Bruce Struminger, directeur associé du projet ECHO (Extension for Community Healthcare Outcomes), initiative visant à améliorer l’accès aux soins spécialisés pour les populations rurales et mal desservies, affirme que les services médicaux essentiels ont été interrompus et que les fournitures et l’expertise médicales n’ont parfois pas pu atteindre les patients qui en ont le plus besoin.
Interventions peu coûteuses, évolutives et efficaces
« Tout au long de la pandémie de COVID-19, nous avons constaté que de nombreux pays à revenu faible ou intermédiaire dans le monde, mais surtout en Afrique, manquent de ressources et souvent d’expertise clinique dans les régions éloignées », explique B. Struminger.

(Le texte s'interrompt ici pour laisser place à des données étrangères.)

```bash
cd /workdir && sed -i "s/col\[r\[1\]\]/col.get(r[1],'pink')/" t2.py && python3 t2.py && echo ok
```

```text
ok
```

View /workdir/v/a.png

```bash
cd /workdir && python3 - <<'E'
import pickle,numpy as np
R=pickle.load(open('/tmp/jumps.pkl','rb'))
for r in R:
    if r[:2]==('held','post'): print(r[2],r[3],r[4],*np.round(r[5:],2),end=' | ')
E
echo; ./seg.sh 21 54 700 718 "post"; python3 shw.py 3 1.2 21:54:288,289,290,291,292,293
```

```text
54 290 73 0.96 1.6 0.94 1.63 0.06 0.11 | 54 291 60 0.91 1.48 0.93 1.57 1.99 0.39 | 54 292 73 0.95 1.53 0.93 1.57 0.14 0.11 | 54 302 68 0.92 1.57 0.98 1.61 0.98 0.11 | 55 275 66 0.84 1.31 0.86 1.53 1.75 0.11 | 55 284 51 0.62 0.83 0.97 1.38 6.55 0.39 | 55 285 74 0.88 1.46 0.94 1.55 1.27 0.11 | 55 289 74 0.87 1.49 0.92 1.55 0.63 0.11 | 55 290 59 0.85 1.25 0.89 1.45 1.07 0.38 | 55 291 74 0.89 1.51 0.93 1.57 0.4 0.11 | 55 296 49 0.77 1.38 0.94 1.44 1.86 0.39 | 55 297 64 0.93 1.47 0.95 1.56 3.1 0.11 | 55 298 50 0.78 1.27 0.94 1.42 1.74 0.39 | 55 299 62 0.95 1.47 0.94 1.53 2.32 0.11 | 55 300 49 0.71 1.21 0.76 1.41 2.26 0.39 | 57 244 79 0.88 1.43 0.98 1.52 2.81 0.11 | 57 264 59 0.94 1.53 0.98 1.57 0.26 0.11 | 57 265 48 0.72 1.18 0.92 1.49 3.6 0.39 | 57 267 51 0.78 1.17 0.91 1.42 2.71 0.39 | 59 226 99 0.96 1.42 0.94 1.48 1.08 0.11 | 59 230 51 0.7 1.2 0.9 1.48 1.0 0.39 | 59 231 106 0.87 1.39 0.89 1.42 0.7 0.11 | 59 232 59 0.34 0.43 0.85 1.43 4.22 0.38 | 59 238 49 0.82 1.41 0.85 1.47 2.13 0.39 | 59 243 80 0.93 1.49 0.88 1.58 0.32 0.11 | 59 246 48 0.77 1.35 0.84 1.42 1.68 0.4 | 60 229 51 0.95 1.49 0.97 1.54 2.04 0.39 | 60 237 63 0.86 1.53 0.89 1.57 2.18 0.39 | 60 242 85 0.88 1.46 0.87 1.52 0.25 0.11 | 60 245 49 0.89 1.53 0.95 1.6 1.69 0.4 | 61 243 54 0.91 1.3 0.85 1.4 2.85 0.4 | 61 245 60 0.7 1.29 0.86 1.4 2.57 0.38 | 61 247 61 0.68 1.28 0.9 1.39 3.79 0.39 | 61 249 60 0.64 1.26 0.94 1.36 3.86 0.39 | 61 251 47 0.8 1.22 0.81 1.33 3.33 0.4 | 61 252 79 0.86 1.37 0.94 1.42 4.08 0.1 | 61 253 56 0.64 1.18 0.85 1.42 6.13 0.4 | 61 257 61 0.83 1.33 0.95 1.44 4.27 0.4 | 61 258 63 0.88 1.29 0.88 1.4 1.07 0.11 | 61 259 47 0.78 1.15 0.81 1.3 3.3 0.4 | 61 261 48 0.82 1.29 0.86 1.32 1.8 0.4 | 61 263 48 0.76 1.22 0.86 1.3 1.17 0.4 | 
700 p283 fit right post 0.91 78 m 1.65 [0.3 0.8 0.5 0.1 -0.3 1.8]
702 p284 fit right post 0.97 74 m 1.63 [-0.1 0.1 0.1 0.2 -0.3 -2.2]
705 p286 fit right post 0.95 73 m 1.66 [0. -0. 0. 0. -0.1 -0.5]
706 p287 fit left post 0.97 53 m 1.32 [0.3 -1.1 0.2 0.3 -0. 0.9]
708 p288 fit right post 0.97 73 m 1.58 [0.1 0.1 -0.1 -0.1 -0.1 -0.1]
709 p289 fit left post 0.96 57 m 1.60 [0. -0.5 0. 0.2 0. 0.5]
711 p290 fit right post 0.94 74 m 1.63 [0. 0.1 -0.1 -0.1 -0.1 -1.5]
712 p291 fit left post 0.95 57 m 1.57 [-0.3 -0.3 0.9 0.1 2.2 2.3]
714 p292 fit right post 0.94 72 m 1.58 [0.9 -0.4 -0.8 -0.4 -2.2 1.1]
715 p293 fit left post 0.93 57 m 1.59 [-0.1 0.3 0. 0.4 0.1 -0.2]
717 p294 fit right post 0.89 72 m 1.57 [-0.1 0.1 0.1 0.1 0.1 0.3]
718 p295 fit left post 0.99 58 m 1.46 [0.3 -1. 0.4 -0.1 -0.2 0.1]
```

De nombreuses nations africaines sont confrontées à des charges de morbidité plus élevées et à de nombreuses affections graves et potentiellement mortelles qui sont souvent absentes ou moins fréquentes dans les nations plus riches. L’Afrique a besoin d’interventions peu coûteuses, évolutives et efficaces pour améliorer les résultats des soins de santé, à la fois dans le contexte actuel de la COVID-19 et à l’avenir, conclue B. Struminger.
Eldon Opiyo
Cet article a été produit par le bureau anglophone de SciDev.Net pour l’Afrique sub-saharienne.